Monitoring is an important part of DevOps. You need to monitor; your servers, containers, and now your serverless functions. Function as a Service (FaaS), also called “Serverless” architecture, is a relatively new concept. AWS Lambda is by far the most popular FaaS/Serverless solution in the market. It is an event driven, serverless computing service.
AWS Lambda eliminates most of the problems you experience when you manage your own servers such as:
- Scaling
- Capacity utilization
- Operation system-language updates
- Metrics or logging
In this blog, we will highlight the logging aspect of AWS Lambda service on a high level.
AWS Lambda uses AWS CloudWatch for logging purposes. All log statements or exceptions
that your functions throw are written to AWS CloudWatch. On CloudWatch, you can create
a metric alarm which can send an SNS message whenever the metric value reaches the
threshold you defined.
For AWS Lambda, there are four types of metrics; Invocations, Errors, Duration, and
Throttles. You can find more information about Lambda metric alarms here.
In this blog, we will focus on “error” metrics, which is triggered by events such as:
- Handled exceptions (e.g., context.fail(error))
- Unhandled exceptions causing the code to exit
- Out of memory exceptions
- Timeouts
- Permissions errors
Now, let’s see what problems we face at OpsGenie when monitoring our own Lambda
functions.
Of course, the goal is to get notified with actionable information whenever an error occurs in
the Lambda functions, which are monitored as carefully as our servers.
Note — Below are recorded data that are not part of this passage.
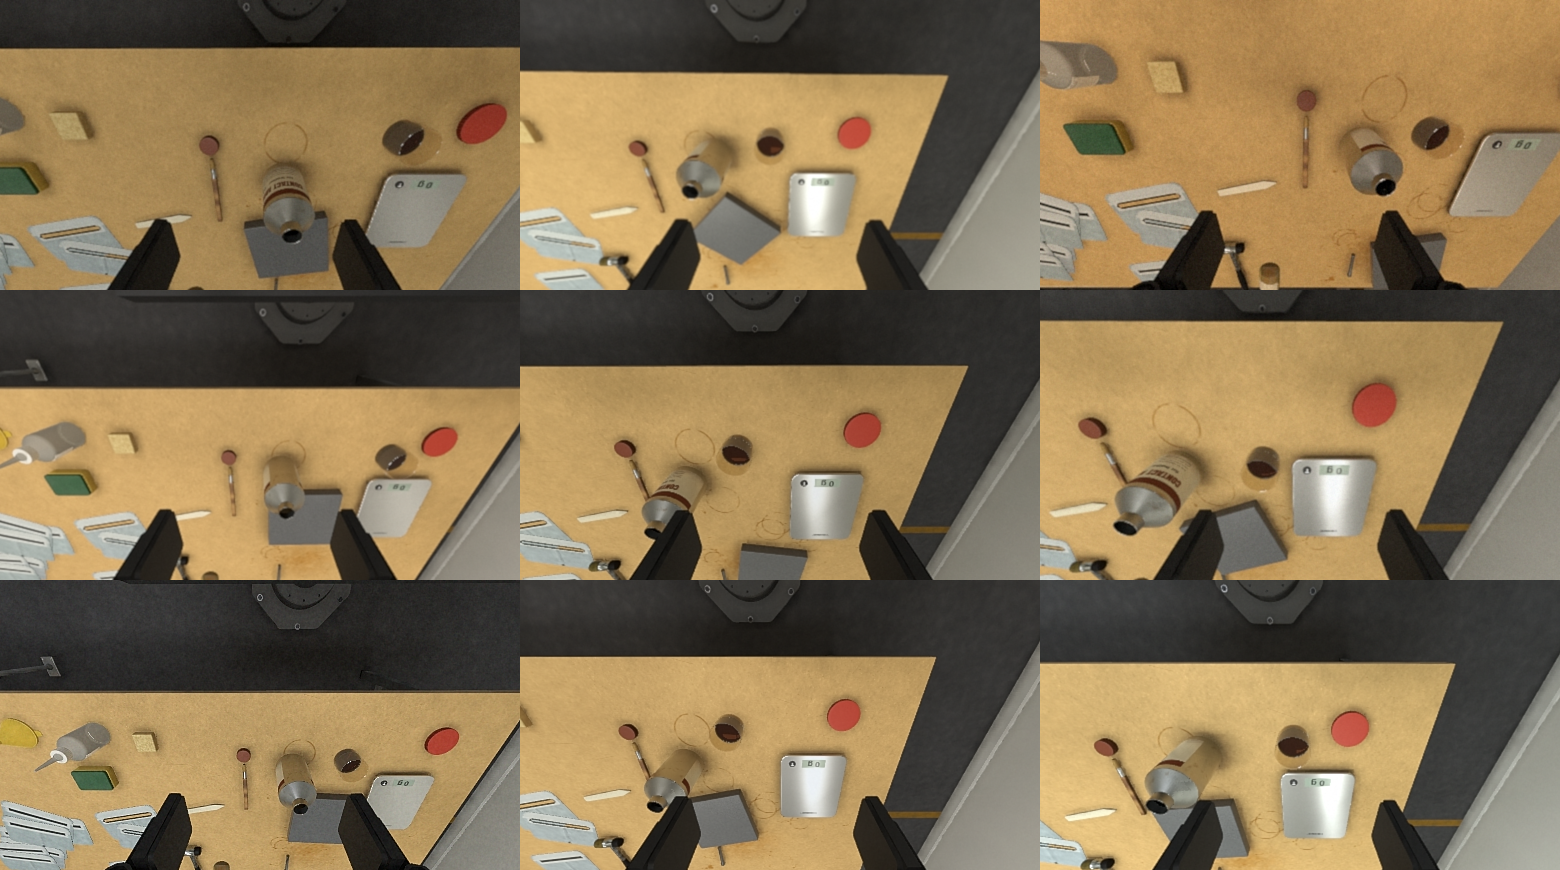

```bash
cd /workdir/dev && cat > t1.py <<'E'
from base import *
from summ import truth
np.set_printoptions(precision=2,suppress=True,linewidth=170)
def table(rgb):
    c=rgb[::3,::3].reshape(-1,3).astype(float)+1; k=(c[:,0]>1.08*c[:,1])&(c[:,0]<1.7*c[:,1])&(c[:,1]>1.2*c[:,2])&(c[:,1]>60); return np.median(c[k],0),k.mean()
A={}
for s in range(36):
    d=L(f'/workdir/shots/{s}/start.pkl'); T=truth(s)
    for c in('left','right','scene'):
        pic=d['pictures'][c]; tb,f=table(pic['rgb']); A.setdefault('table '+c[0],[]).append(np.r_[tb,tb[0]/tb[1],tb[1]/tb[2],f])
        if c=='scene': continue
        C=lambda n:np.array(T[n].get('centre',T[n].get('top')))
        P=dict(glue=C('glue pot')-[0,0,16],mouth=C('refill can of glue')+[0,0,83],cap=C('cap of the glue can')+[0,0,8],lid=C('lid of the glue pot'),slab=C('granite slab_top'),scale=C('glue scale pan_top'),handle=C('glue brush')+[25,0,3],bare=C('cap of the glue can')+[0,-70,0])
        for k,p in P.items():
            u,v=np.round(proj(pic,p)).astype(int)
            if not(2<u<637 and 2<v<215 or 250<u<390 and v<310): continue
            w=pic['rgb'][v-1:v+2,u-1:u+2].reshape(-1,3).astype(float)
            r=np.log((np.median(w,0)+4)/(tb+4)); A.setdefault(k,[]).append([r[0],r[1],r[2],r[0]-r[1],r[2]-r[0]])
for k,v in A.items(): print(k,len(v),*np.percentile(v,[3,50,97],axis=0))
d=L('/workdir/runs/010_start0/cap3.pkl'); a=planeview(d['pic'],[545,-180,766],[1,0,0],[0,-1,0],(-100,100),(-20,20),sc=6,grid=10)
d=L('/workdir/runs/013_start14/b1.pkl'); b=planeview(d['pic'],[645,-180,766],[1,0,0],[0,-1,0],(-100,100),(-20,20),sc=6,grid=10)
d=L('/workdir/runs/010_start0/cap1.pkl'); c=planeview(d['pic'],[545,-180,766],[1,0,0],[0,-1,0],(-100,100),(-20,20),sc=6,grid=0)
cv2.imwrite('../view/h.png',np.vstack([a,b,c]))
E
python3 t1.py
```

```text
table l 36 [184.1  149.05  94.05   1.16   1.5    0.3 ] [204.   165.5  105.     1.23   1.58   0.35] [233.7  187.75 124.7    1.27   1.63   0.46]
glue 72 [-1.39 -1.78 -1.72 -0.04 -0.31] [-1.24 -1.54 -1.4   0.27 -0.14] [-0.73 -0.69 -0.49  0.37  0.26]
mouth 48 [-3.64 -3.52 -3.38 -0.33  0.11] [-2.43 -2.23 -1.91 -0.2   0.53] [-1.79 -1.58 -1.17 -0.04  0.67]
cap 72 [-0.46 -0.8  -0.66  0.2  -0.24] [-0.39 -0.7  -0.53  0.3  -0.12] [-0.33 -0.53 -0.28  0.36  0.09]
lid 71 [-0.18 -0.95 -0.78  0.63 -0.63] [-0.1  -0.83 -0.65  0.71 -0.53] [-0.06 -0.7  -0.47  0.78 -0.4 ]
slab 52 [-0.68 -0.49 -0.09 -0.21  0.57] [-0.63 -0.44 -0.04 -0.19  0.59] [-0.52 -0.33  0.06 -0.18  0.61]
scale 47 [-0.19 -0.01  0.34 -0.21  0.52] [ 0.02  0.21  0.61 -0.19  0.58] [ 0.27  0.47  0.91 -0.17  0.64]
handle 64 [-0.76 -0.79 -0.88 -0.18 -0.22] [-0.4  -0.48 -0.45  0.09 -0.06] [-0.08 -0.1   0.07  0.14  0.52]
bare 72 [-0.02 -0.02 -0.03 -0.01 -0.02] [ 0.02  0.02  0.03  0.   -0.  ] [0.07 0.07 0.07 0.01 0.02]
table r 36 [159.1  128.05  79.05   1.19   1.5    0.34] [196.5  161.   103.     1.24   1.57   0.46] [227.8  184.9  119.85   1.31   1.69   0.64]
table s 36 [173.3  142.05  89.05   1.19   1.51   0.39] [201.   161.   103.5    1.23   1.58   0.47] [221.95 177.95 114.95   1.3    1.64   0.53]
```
However, when
monitoring our Lambda functions we faced the following issues:
Issue 1: Creation of necessary alarms. When you create a new Lambda function, no alarms
are generated by default. We needed a way to create alarms automatically with the right
metrics.
Issue 2: No actionable data. When an “error” metric alarm is triggered, a message is sent to
an SNS topic. If you use CloudWatch to get the data sent to you in the SNS message, this
does not help since there is not enough explanation on the exception’s root cause. We only
get the alarm’s name, description, state history, and metric information from these
messages. There is no indication of the real problem, although it exists in the logs.
Here are common solutions to the problems, which are satisfying, but we
decided not to use them:
For Issue 1:
a) The creation of CloudWatch Alarms can be done with the deployment of our Lambda function. When we upload the function to AWS, we can create the necessary alarms; however, to reduce the complexity of the codebase we decided to take this out of the deployment processes.
b) Another solution can be to use AWS CloudTrail service which writes API calls to AWS Lambda functions to Amazon S3. We would need to listen to logs from S3, parse and act accordingly at that point. This approach is feasible if in the future, we can get related CloudTrail logs in AWS Lambda. But now it seems unnecessary.
For Issue 2:
a) One way to solve the issue is to use our CloudWatch integration. Although, with this solution we need to see the related logs that could help developers see the real reason behind the problem.
b) Another alternative is to create a Lambda function that can query our Lambda functions logs and create an alert if it encounters an error pattern. This function can be executed periodically by using CloudWatch Events - Schedule trigger. Unfortunately, this solution has performance problems as it queries all logs and has the tendency to create redundant alerts or miss the real problems as it only looks for patterns within the logs.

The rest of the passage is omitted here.